= Susan C. Petrey =

American fantasy writer (1945–1980)

Susan Candace Petrey (7 April 1945 – 5 December 1980) was an American writer of fantasy short fiction.

==Biography==
Born in Seattle, Petrey worked as a medical technologist at Oregon State University, after obtaining a degree in microbiology. Described as an "intensely private person," Petrey was married to a fellow academic in 1967, and divorced in 1970. She rarely shared details of her personal life with peers.

Most of her writing took place in a setting involving "gentle healing vampires", the Varkela. Only three of her stories were professionally published during her lifetime. More of her work appeared in the posthumous collection Gifts of Blood in 1990. In 1981, she was nominated, also posthumously, for the John W. Campbell Award for Best New Writer, and her story "Spidersong" was nominated for the Hugo Award.

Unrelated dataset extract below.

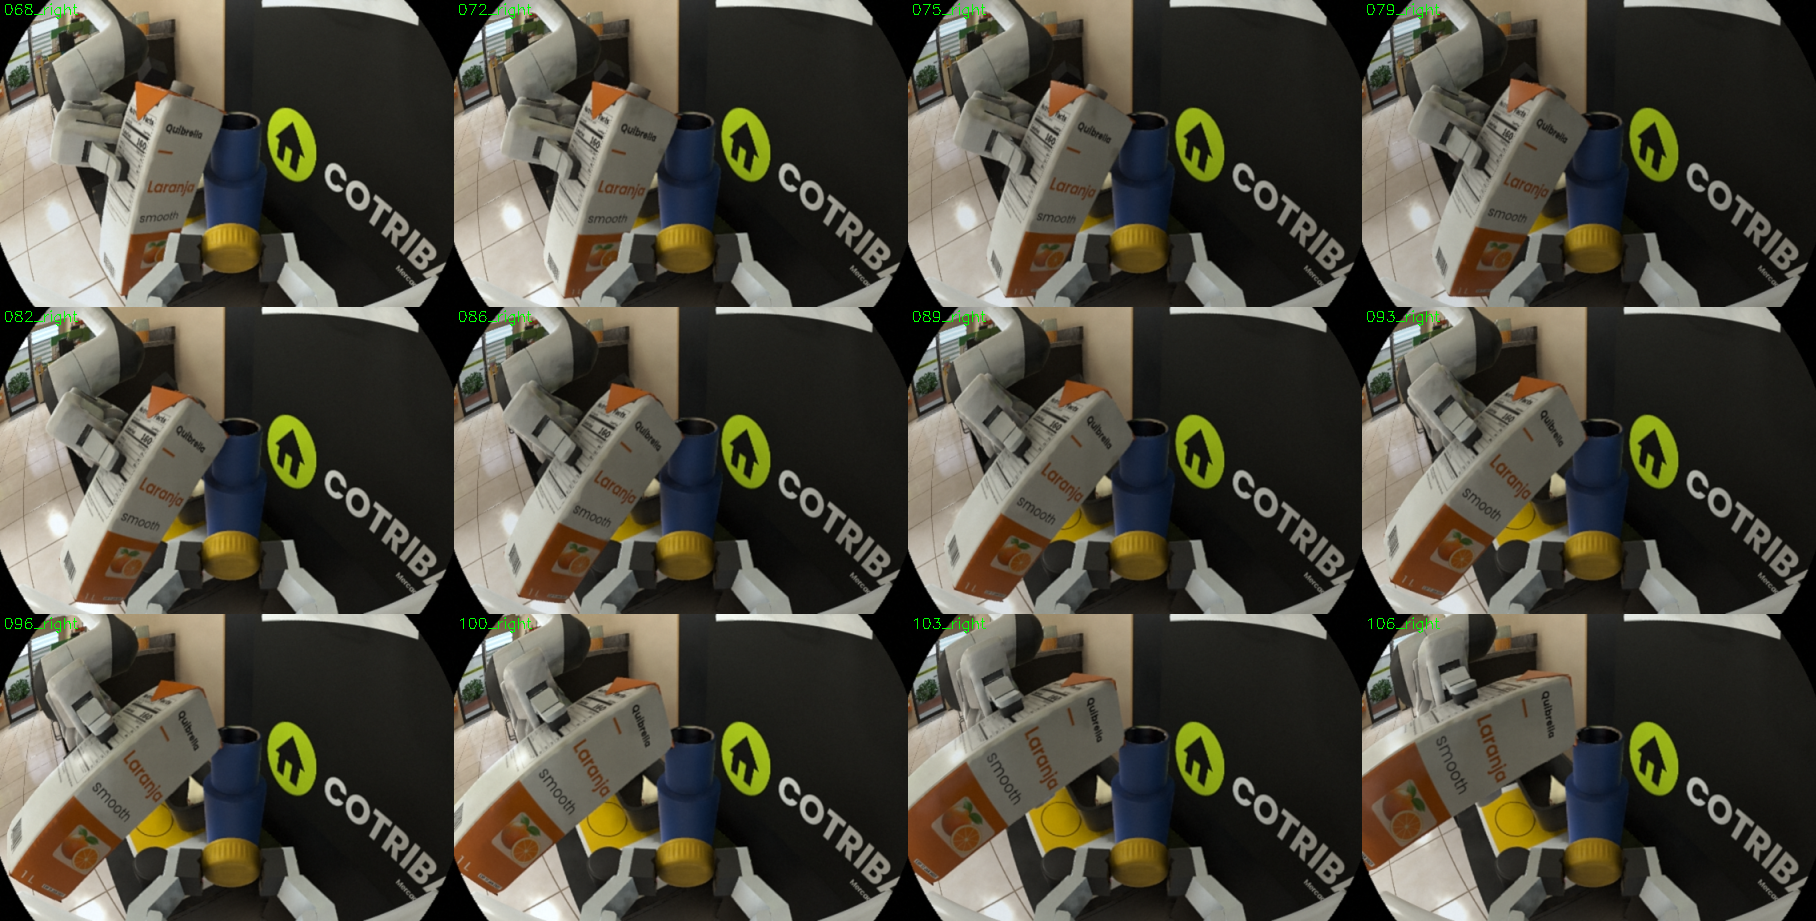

Petrey was active in the Portland, Oregon science fiction fandom. A group of her friends established the Susan C. Petrey Clarion Scholarship Fund in her memory. The fund annually raised money to send aspiring writers to the Clarion Workshop, until the fund was ended in 2023. Some of the writers it supported in the forty-three years it ran include Ted Chiang, Corey Doctorow, Samuel R. Delany, Carmen Maria Machado and Karen Joy Fowler.